Remember when Athearn blue box kits were under two dollars and a bottle of Floquil was under a dollar. I tracked my model expenses in Quicken from 2008-2016, including travel expenses to meetings, starting
from scratch on acquiring the tools and supplies, building a medium size layout, building car and motive power fleets, etc., and I quit tracking at around $72,000 since I didn’t want my wife to know how much this hobby costs. The car fleet now is over $16
K and the power fleet is over $12 K. The rest is layout related, wood, track, wire, electronics, lighting, plus books, tools, supplies, and travel. I’m just now building structures and haven’t started scenery. I figure the cost will be over $100K before it
operational in another four years. Over a twenty year span, that’s $5000 per year or $417 per month. Yes, model railroading is expensive, and it’s getting worse.
Nelson Moyer
From: CBQ@groups.io <CBQ@groups.io> On Behalf Of
Jeff Kraus via groups.io
Sent: Tuesday, July 23, 2024 2:41 PM
To: CBQ@groups.io
Subject: Re: [CBQ] C&S Hoppers
Model railroading is becoming a rich man’s hobby.

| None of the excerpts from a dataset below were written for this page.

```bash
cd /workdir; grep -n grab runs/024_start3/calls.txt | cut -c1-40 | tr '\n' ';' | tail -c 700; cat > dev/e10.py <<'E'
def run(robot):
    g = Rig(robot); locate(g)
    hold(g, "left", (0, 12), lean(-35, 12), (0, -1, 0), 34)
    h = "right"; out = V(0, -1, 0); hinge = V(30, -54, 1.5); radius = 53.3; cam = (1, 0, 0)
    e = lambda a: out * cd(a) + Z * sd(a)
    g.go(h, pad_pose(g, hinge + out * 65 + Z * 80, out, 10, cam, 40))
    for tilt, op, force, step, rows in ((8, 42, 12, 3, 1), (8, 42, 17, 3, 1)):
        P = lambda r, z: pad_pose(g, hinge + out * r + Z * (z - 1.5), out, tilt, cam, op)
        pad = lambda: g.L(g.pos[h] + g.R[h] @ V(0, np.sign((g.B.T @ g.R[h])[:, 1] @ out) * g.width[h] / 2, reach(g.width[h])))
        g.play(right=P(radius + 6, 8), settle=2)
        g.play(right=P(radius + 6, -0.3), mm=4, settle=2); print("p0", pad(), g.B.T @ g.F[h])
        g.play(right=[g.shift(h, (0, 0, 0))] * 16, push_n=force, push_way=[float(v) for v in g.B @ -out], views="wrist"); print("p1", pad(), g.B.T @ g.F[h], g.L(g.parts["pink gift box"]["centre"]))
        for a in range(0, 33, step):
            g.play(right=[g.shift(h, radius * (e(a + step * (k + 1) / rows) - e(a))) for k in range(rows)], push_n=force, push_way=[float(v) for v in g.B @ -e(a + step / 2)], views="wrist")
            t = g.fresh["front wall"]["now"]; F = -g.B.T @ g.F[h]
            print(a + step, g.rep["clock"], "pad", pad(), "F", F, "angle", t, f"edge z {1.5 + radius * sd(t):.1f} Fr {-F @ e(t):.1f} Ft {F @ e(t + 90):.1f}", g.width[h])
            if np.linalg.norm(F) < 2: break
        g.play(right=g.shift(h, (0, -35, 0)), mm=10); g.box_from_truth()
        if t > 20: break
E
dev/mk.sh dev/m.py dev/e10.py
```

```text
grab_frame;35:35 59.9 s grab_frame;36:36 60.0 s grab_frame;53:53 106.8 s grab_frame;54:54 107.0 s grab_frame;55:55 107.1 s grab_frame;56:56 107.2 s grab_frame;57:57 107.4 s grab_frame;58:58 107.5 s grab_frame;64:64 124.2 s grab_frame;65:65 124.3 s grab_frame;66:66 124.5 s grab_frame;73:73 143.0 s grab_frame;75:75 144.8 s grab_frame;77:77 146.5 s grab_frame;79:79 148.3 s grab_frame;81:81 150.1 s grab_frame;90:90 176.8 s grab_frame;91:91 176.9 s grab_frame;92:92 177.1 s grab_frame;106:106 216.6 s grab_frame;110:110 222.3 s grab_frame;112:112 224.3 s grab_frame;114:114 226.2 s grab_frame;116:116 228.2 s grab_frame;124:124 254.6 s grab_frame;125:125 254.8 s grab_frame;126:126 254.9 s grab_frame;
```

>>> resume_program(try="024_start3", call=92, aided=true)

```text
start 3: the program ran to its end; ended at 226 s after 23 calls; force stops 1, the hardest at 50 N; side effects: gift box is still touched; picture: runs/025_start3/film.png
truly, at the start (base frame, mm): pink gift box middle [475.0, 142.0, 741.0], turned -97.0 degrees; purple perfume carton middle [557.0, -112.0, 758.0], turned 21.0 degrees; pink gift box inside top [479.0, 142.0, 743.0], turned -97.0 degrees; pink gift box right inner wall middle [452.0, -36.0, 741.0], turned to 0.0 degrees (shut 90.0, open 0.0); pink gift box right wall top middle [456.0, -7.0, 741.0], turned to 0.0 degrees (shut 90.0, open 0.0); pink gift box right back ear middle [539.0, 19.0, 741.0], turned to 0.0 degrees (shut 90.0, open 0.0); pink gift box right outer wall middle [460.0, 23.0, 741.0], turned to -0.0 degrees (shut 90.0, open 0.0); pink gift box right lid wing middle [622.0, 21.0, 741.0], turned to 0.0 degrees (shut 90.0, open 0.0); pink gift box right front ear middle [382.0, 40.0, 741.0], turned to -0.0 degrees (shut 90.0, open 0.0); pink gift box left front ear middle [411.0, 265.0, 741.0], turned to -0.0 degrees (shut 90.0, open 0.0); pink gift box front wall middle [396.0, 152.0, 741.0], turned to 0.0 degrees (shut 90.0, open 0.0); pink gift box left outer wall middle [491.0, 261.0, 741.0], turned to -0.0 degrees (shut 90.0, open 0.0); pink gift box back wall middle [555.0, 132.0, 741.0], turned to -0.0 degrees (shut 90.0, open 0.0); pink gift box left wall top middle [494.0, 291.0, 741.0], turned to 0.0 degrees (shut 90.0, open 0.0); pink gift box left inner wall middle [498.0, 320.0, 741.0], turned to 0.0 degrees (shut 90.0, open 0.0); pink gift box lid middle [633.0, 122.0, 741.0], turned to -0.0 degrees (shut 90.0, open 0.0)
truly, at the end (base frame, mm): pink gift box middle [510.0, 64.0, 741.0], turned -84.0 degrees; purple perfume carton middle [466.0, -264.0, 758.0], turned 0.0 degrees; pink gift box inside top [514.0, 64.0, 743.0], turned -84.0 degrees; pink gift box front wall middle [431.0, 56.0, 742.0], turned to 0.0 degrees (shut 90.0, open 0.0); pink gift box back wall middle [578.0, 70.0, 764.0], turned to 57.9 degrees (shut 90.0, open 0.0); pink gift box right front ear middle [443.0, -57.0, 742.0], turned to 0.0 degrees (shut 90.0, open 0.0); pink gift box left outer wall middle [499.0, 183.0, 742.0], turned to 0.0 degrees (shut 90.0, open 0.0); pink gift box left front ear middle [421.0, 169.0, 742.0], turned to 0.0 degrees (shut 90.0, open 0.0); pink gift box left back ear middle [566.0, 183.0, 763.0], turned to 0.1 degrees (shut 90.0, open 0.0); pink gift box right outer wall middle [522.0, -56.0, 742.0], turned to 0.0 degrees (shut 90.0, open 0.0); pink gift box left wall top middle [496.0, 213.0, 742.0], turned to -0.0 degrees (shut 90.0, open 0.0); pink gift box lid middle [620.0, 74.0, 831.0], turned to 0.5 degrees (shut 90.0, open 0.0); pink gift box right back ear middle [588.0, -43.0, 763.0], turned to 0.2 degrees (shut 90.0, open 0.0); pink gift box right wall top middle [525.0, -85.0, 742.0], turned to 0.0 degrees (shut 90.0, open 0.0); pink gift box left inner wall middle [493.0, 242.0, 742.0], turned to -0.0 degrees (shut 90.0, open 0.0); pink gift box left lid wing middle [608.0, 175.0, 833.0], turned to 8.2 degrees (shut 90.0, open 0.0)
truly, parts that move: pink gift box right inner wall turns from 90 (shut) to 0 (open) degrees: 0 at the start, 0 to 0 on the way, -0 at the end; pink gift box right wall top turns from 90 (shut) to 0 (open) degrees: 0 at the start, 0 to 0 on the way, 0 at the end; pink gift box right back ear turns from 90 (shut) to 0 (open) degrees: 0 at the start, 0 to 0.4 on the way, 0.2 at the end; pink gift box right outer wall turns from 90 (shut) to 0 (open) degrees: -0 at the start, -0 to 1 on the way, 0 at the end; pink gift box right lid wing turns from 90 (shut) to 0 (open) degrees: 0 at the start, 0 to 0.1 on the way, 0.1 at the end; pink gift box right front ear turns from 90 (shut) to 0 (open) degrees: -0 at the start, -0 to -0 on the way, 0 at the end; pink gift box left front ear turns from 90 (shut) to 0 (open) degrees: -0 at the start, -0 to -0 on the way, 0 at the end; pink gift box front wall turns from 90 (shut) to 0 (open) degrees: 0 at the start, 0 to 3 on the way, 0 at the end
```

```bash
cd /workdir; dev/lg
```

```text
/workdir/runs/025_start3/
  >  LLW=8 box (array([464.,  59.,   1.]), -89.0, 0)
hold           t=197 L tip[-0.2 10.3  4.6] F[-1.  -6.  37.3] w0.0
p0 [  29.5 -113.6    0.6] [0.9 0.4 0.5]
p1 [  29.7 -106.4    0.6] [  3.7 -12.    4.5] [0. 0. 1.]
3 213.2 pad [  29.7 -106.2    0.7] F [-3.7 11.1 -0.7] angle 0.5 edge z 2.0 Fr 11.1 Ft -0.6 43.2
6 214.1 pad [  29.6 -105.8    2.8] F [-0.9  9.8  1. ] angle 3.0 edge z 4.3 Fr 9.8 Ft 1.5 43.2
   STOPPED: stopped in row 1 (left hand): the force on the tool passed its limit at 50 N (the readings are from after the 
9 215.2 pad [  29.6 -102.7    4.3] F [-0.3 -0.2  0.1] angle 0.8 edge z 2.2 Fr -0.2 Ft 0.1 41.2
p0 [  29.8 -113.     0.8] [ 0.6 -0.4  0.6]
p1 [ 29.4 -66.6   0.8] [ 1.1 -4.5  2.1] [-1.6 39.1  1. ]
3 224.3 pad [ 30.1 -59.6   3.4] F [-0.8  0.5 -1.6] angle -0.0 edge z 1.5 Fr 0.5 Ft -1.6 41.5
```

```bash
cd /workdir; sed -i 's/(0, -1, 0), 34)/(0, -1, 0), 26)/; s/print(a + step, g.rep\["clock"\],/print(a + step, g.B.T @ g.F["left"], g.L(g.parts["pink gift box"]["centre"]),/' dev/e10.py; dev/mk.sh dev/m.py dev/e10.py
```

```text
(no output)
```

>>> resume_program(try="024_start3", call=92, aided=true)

On Tuesday, July 23, 2024, 1:10 PM, Scott Frietsch <eaglecrestservices@gmail.com> wrote:
After reading all the other emails about the time frame people are modeling I believe quite a few of us model the 60s and early 70s. I believe the main problem is that these cars are $40 AAR 70 ton triple hoppers. This car has been done
pretty well in the past which I suspect many of us have a sizable fleet of. Now these are the nicest version ever done of this model of car but it is going to make the rest of our fleets look bad. If you only had a couple I could see spending that kind of
money but I know I own roughly 60 Accurail or Stewart cars so at $40 each it isn’t worth it when I could pick up another of those at a train show for $10 and renumber or repaint it. I am guessing in my personal opinion this model is going to be a loss for
everyone involved and will always have lack luster sales. My thoughts might be wrong to some but here I am.